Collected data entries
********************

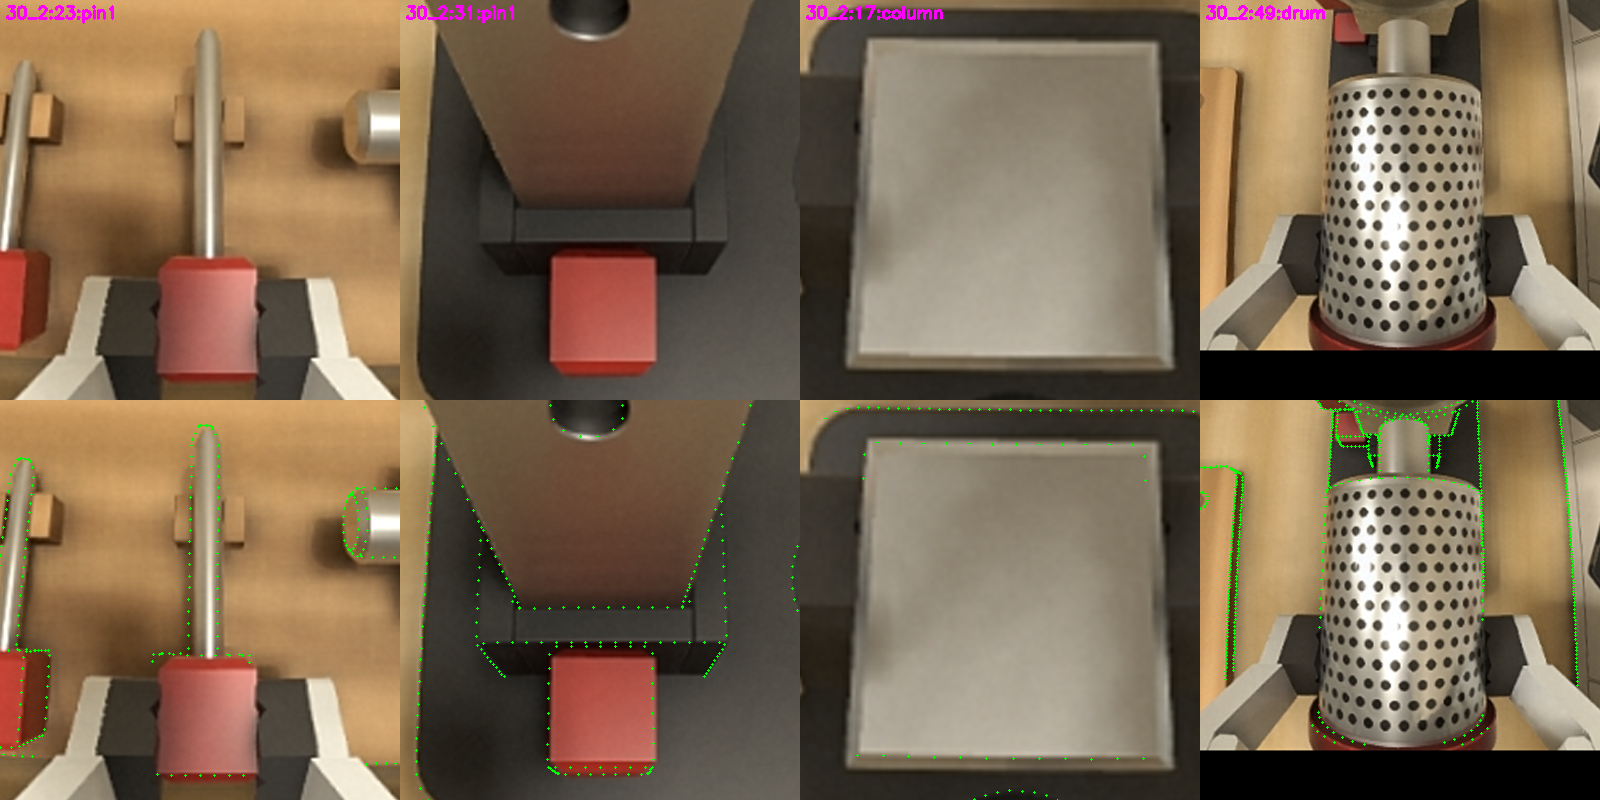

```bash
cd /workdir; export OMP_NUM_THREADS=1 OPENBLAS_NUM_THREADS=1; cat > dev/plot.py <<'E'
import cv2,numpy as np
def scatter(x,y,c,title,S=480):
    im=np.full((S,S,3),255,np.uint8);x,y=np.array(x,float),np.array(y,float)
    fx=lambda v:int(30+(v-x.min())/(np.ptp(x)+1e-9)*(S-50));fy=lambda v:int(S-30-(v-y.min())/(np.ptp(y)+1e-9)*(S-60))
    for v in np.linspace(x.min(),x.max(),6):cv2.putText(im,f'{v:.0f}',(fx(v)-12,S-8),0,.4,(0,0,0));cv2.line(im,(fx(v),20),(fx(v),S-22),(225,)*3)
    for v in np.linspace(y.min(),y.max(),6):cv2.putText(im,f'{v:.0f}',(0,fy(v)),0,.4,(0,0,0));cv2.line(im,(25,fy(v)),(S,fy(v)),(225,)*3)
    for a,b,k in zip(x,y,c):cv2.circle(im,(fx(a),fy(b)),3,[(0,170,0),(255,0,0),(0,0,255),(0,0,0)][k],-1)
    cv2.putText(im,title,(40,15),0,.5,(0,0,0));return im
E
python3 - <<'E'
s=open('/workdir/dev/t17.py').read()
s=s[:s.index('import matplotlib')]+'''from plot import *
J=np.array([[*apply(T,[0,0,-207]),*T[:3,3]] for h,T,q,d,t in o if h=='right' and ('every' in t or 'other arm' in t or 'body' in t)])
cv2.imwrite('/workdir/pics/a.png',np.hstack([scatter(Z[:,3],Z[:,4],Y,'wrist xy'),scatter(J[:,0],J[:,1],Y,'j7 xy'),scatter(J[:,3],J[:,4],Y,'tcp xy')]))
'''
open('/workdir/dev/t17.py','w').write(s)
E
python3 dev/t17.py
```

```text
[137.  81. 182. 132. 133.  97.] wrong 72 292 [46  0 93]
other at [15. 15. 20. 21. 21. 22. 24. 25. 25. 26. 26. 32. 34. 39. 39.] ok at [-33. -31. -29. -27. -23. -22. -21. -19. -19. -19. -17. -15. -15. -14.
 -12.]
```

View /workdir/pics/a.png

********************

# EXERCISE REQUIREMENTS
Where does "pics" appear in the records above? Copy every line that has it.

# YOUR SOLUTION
cv2.imwrite('/workdir/pics/a.png',np.hstack([scatter(Z[:,3],Z[:,4],Y,'wrist xy'),scatter(J[:,0],J[:,1],Y,'j7 xy'),scatter(J[:,3],J[:,4],Y,'tcp xy')]))
View /workdir/pics/a.png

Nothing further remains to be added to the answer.